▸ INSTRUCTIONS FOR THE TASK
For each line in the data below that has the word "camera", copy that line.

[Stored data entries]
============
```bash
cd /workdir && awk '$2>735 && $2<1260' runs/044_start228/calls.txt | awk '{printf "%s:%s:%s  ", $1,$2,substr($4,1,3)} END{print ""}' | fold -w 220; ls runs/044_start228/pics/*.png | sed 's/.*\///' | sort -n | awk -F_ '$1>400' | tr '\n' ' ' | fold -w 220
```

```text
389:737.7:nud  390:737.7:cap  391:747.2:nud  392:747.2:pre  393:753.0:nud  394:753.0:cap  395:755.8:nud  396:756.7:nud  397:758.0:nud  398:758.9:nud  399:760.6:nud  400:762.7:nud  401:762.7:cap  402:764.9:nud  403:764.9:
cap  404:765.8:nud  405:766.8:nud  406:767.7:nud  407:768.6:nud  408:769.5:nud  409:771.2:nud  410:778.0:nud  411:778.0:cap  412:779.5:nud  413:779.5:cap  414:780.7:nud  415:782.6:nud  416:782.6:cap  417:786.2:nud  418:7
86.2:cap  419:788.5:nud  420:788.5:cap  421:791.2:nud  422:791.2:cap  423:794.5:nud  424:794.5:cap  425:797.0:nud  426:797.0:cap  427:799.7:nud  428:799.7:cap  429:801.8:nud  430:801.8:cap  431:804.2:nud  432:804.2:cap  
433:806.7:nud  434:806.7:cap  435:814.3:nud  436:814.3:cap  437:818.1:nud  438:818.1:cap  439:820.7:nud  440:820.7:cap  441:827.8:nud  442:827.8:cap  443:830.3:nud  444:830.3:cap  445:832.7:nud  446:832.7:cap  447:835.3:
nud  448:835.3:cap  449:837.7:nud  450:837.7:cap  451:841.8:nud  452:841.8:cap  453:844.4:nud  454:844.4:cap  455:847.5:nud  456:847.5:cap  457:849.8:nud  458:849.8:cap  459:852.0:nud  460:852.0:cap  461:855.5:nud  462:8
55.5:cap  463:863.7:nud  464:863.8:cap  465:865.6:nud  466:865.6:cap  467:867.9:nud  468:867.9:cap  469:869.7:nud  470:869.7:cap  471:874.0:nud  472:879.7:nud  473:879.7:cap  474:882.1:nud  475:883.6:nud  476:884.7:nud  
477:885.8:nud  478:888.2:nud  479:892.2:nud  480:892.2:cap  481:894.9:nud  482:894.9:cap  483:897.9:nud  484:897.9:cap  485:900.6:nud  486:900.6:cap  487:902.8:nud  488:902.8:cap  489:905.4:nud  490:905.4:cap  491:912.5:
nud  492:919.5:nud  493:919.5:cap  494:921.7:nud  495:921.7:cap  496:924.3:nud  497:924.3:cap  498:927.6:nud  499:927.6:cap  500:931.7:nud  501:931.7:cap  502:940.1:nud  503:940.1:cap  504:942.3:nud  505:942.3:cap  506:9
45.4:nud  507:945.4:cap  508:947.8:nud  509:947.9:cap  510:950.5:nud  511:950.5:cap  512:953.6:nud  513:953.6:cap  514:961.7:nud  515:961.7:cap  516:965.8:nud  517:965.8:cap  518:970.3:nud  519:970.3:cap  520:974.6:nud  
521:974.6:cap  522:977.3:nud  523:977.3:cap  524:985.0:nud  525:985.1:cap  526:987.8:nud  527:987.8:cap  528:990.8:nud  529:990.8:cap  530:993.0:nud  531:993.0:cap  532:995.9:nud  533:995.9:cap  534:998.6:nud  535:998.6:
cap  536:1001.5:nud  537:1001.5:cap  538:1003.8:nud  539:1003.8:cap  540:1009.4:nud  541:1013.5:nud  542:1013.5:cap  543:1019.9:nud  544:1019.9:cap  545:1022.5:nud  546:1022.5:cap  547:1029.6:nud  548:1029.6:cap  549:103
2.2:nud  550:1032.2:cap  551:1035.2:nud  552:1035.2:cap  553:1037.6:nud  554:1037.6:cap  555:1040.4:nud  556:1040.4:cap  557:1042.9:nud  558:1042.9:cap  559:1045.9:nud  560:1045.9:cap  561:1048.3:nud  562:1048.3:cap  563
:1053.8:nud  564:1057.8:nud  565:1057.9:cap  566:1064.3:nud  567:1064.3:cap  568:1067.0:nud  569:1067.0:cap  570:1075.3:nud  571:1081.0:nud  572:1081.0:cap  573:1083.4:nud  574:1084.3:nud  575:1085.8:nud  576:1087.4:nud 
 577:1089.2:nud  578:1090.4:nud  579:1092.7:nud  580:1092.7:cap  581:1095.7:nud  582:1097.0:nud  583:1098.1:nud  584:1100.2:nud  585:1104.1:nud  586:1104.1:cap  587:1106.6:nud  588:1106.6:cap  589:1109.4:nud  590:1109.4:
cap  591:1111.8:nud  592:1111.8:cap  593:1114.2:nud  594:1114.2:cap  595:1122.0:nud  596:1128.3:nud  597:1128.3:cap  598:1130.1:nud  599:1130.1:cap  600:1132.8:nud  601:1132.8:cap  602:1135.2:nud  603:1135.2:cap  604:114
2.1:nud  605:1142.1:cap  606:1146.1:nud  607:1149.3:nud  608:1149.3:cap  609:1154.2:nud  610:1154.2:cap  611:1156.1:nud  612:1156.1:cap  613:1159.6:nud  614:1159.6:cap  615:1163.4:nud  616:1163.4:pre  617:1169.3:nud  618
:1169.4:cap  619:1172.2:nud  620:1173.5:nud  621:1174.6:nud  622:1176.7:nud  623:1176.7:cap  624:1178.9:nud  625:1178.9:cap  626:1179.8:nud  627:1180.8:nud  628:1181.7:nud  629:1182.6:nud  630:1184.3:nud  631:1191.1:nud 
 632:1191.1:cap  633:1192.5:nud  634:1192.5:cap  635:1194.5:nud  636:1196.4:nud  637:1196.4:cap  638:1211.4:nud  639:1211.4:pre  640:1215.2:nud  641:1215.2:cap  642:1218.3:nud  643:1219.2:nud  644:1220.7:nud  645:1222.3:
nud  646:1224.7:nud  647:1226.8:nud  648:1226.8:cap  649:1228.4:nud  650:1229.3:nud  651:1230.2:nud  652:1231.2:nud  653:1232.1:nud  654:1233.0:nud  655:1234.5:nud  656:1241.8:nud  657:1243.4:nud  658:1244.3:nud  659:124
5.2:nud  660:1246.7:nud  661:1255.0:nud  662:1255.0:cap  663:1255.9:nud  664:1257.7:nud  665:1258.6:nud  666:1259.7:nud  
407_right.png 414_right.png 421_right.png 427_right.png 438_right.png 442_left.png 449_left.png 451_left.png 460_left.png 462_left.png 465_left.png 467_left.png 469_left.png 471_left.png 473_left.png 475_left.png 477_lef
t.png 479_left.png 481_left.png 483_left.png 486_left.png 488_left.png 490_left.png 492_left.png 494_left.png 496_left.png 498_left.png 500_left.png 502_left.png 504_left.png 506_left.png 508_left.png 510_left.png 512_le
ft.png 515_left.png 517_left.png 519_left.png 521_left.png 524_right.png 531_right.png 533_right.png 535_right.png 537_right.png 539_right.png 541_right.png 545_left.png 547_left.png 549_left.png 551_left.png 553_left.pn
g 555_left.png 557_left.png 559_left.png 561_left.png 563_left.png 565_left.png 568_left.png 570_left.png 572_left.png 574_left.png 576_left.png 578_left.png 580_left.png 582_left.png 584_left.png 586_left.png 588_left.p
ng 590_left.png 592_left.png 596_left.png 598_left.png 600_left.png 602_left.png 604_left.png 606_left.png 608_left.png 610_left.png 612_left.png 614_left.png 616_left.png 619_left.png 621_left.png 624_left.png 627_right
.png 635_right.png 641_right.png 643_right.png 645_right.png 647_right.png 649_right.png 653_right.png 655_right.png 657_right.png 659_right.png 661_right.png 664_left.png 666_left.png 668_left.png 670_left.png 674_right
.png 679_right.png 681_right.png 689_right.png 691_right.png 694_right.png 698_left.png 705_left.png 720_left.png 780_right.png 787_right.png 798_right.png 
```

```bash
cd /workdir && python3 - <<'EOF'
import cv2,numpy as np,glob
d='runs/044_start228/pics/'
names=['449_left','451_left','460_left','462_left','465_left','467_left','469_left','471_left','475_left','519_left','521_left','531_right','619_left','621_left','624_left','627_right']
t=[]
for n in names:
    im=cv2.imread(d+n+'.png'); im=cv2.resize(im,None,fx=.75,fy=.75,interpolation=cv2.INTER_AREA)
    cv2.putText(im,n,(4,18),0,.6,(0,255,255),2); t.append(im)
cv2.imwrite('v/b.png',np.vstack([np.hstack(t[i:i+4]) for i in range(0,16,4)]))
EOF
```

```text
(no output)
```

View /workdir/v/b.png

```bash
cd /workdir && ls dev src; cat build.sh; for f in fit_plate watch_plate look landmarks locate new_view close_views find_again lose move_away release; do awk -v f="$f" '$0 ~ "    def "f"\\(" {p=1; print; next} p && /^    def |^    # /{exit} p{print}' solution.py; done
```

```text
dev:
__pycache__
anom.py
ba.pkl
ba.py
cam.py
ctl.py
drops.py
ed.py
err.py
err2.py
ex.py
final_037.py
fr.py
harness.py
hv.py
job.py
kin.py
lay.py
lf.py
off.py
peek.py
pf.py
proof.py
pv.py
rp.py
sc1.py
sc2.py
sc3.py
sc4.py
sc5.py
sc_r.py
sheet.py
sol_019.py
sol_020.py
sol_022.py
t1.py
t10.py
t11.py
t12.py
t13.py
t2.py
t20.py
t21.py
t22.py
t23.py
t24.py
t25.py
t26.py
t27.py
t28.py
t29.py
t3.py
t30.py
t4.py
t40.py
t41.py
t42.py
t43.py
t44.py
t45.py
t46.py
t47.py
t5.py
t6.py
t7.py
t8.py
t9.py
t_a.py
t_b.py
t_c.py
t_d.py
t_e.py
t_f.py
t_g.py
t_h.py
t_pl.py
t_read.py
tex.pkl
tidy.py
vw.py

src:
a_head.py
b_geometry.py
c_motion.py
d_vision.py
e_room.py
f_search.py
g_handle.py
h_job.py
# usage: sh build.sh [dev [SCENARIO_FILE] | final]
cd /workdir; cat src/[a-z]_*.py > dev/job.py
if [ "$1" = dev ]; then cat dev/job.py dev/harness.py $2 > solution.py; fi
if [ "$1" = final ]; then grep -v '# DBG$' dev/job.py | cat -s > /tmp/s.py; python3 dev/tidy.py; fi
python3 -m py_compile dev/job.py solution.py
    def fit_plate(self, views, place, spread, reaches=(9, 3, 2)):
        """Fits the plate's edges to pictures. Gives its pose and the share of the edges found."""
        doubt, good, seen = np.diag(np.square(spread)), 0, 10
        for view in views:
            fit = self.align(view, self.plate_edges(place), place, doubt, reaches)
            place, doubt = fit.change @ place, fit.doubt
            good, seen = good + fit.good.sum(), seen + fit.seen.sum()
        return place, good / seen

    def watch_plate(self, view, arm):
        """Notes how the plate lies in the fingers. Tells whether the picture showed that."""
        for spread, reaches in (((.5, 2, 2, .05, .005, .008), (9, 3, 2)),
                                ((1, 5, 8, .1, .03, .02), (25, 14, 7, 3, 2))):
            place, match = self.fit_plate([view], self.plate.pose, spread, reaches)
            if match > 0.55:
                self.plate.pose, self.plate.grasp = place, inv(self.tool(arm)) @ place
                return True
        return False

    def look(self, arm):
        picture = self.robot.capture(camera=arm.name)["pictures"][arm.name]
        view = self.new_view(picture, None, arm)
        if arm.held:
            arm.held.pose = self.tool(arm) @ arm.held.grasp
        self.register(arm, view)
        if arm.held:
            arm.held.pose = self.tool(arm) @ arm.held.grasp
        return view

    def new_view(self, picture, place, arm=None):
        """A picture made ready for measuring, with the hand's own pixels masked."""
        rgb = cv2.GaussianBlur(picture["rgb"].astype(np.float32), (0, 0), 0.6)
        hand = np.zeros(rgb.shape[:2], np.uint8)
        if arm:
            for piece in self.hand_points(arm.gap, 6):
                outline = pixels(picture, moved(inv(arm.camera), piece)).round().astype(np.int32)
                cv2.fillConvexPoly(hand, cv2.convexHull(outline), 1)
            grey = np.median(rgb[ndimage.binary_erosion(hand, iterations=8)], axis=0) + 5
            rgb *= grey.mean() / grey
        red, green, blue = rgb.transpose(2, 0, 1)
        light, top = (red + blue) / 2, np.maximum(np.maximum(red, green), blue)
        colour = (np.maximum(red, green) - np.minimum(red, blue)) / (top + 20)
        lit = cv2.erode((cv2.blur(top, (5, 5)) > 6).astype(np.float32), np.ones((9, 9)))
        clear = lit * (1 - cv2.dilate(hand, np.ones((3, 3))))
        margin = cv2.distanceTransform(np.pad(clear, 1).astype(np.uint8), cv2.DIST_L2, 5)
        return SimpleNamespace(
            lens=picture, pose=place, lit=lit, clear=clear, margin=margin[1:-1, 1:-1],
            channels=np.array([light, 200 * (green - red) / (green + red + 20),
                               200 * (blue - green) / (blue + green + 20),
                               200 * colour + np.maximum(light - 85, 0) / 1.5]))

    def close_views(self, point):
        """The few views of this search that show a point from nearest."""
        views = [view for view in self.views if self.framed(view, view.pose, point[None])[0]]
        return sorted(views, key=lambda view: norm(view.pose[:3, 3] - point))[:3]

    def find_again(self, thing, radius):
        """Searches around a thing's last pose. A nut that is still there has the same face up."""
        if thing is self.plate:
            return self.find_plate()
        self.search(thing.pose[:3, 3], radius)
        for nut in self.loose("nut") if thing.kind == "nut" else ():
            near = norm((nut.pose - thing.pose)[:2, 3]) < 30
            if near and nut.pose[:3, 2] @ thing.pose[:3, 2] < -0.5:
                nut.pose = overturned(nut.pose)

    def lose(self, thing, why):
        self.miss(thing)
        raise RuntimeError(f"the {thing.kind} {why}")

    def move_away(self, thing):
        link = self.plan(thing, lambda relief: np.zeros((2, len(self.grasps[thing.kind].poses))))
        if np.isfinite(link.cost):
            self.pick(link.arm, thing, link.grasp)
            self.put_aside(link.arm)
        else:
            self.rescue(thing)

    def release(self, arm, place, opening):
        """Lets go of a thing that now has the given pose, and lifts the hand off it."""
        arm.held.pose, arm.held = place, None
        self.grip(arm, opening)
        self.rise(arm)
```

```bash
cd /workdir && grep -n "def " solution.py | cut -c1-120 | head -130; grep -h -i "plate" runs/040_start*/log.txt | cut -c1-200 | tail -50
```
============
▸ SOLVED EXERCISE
        picture = self.robot.capture(camera=arm.name)["pictures"][arm.name]
                outline = pixels(picture, moved(inv(arm.camera), piece)).round().astype(np.int32)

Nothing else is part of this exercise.